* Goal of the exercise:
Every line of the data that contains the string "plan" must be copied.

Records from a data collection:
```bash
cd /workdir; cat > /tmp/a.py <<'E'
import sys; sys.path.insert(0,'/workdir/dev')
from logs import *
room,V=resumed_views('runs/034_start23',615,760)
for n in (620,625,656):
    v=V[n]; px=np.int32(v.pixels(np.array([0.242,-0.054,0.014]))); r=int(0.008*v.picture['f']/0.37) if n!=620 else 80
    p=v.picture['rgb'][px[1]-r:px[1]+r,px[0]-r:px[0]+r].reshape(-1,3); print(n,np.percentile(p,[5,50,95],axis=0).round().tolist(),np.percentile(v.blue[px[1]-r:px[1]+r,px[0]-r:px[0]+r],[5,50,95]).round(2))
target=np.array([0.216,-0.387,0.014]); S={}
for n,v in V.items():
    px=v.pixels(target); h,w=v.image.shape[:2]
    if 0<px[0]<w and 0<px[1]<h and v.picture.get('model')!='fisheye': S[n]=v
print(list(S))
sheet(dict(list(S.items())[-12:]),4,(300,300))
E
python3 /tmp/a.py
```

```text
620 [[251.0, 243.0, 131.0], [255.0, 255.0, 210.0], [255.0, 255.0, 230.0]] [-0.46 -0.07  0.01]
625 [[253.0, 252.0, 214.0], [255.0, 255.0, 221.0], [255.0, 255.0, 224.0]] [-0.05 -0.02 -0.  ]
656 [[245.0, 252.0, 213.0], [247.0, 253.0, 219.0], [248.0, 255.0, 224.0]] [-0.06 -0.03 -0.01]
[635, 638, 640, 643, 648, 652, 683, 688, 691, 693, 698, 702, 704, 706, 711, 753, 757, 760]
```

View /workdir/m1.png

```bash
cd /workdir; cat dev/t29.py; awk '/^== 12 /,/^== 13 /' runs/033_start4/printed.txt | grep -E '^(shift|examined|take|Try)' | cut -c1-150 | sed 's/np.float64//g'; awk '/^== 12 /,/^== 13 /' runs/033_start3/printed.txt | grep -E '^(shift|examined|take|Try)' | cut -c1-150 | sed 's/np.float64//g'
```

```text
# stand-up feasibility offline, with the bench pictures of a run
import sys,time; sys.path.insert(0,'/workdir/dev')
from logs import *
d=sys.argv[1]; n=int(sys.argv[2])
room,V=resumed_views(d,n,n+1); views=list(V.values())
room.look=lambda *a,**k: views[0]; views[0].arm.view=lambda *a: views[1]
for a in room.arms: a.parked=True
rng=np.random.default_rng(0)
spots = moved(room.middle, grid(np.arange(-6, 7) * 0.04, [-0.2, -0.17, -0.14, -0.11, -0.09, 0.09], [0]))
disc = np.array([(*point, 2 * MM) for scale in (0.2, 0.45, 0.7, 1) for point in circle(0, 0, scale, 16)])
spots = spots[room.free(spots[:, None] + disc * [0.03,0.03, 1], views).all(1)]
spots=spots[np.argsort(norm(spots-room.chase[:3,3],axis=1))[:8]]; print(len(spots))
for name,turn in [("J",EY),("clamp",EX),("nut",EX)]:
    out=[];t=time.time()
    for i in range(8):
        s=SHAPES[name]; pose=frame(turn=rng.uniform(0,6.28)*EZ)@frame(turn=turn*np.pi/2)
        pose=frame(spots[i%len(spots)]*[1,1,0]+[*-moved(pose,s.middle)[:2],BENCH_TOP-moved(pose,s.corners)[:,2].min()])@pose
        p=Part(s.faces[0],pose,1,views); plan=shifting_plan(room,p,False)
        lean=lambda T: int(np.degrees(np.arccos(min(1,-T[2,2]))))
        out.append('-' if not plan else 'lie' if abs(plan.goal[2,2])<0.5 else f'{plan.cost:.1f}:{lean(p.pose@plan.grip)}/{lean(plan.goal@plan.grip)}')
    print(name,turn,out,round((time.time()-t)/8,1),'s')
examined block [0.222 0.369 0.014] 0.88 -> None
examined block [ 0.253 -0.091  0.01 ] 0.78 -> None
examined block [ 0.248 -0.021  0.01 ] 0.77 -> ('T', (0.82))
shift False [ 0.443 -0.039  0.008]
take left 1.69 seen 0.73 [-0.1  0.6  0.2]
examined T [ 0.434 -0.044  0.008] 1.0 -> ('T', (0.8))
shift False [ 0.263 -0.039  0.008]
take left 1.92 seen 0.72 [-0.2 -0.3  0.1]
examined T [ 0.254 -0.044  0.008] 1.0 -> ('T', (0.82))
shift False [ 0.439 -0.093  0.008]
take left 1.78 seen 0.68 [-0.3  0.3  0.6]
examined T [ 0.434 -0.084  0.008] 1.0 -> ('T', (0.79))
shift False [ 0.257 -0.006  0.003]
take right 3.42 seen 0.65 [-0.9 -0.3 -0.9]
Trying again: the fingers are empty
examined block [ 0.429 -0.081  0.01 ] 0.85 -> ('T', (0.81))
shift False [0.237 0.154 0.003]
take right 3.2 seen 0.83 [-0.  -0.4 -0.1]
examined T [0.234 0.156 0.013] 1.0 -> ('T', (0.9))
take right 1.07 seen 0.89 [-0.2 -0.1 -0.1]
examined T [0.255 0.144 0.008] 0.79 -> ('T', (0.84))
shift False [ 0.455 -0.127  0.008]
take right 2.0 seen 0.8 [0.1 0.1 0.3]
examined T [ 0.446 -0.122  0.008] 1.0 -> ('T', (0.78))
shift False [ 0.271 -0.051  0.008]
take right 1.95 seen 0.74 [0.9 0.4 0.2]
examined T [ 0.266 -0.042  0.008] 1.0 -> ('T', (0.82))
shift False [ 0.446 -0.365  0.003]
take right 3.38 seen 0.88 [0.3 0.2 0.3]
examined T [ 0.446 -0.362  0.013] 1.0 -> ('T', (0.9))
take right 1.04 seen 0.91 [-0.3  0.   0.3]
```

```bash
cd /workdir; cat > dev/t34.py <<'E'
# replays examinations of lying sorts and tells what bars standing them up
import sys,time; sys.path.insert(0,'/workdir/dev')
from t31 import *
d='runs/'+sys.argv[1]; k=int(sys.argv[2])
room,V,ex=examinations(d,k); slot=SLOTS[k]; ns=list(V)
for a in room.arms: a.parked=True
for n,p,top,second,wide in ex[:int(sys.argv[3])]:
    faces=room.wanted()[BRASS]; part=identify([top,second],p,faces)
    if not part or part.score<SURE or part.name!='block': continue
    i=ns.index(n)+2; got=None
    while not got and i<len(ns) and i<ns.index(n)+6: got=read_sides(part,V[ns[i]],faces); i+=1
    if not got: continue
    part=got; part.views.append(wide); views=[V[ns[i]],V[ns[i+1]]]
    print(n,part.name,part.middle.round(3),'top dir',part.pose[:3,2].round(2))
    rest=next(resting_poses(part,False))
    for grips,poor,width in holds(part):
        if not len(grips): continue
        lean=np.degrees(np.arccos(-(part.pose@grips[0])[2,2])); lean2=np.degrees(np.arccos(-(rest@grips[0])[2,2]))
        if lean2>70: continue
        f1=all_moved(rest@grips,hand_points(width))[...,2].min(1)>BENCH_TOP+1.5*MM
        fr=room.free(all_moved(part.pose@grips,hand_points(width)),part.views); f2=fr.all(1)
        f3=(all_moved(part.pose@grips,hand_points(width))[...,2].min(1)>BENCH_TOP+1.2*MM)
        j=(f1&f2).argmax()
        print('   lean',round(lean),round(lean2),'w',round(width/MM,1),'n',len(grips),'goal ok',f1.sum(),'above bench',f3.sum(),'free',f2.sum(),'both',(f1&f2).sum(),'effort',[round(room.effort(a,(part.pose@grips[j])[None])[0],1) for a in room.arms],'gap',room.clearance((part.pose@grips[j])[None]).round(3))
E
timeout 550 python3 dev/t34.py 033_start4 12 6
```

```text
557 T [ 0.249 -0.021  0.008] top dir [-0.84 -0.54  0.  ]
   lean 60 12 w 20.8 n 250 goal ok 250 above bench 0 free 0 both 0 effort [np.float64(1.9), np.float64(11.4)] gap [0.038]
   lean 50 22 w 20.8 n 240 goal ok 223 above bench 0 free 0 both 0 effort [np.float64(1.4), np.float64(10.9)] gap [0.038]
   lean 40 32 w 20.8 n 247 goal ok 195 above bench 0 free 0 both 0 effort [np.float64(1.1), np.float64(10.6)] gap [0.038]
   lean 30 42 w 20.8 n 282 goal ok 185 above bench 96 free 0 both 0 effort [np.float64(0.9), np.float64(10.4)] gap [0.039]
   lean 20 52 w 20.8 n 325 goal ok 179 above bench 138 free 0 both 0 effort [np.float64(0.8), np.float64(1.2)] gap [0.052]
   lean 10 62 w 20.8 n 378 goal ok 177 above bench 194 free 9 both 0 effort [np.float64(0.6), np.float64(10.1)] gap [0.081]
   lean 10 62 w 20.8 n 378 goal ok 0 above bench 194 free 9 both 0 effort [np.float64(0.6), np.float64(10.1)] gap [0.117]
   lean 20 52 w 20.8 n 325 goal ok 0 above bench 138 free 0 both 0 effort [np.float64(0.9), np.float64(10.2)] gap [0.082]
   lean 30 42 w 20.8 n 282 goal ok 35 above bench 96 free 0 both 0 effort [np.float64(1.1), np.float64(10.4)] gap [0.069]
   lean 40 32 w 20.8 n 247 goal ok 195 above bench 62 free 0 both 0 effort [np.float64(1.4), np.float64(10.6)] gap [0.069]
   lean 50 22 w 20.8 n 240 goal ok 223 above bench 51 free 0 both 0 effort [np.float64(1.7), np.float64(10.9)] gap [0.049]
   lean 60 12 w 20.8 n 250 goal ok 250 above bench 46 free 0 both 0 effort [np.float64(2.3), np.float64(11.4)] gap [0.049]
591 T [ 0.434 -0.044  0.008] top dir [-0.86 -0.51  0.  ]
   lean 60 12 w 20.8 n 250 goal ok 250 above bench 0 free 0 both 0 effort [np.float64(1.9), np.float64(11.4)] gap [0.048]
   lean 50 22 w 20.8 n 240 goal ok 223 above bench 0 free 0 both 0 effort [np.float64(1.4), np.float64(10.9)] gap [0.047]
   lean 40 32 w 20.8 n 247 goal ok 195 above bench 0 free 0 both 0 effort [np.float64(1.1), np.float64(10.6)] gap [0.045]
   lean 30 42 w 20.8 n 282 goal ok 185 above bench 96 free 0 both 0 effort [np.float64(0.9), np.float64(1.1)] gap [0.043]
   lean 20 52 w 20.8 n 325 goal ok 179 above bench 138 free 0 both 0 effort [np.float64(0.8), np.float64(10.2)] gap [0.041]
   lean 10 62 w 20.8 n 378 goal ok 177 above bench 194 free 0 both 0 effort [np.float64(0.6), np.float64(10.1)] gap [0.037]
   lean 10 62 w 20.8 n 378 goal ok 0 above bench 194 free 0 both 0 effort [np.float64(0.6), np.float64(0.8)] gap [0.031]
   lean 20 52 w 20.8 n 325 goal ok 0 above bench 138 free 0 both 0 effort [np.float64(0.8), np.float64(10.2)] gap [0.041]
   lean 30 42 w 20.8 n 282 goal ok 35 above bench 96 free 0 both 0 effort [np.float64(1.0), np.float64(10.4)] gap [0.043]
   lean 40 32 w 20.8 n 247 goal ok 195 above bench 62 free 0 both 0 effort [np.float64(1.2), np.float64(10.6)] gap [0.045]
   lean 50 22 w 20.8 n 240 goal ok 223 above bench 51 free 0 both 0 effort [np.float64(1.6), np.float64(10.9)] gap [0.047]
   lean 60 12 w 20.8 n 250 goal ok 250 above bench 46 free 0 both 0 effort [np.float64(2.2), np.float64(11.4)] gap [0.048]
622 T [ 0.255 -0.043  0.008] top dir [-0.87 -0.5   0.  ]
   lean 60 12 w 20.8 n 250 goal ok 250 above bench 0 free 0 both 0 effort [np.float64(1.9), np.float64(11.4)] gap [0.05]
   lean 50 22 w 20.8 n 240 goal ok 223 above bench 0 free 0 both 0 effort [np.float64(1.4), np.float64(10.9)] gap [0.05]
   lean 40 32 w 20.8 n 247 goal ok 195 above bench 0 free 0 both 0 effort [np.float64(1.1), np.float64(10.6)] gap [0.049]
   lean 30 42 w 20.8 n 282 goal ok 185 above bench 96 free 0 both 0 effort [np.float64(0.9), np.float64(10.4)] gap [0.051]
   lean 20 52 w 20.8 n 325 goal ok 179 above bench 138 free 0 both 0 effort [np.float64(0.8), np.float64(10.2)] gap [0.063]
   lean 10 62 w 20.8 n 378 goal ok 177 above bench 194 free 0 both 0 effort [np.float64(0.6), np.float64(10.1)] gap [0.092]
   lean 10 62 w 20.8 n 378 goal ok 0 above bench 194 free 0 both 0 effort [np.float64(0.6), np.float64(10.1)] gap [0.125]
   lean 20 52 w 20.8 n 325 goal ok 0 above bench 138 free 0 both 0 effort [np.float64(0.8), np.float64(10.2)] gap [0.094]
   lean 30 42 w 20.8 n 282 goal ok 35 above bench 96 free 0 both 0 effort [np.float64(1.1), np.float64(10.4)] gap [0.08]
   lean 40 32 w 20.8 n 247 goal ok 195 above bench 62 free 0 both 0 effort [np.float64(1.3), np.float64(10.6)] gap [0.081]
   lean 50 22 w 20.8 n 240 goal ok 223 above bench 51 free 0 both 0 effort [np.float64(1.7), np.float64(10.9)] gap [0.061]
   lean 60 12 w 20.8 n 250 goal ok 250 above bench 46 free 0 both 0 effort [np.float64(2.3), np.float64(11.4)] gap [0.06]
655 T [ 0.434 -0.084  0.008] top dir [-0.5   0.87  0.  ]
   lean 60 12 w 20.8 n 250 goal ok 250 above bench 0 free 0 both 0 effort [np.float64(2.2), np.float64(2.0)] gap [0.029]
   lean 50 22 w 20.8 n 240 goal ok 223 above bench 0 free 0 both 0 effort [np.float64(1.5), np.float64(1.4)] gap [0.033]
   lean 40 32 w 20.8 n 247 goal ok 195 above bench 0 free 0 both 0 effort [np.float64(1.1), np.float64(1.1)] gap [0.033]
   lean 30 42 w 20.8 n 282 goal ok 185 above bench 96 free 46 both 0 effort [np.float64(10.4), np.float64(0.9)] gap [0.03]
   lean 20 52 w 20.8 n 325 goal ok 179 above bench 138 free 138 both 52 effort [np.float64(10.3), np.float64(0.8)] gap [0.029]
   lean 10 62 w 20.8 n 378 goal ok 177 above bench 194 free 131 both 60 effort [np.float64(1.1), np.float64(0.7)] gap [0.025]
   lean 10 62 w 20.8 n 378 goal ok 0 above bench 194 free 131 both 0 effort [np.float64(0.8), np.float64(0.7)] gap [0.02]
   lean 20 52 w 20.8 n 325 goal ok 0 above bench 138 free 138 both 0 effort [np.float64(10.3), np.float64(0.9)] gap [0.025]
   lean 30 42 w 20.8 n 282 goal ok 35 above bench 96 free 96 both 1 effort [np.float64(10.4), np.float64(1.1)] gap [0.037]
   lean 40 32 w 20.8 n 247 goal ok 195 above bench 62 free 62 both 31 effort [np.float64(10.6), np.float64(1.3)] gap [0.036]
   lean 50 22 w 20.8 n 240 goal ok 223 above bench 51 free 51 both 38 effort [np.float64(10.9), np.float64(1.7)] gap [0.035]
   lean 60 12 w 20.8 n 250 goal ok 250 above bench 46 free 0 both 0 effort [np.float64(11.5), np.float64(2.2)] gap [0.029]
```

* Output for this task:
        p=Part(s.faces[0],pose,1,views); plan=shifting_plan(room,p,False)
        out.append('-' if not plan else 'lie' if abs(plan.goal[2,2])<0.5 else f'{plan.cost:.1f}:{lean(p.pose@plan.grip)}/{lean(plan.goal@plan.grip)}')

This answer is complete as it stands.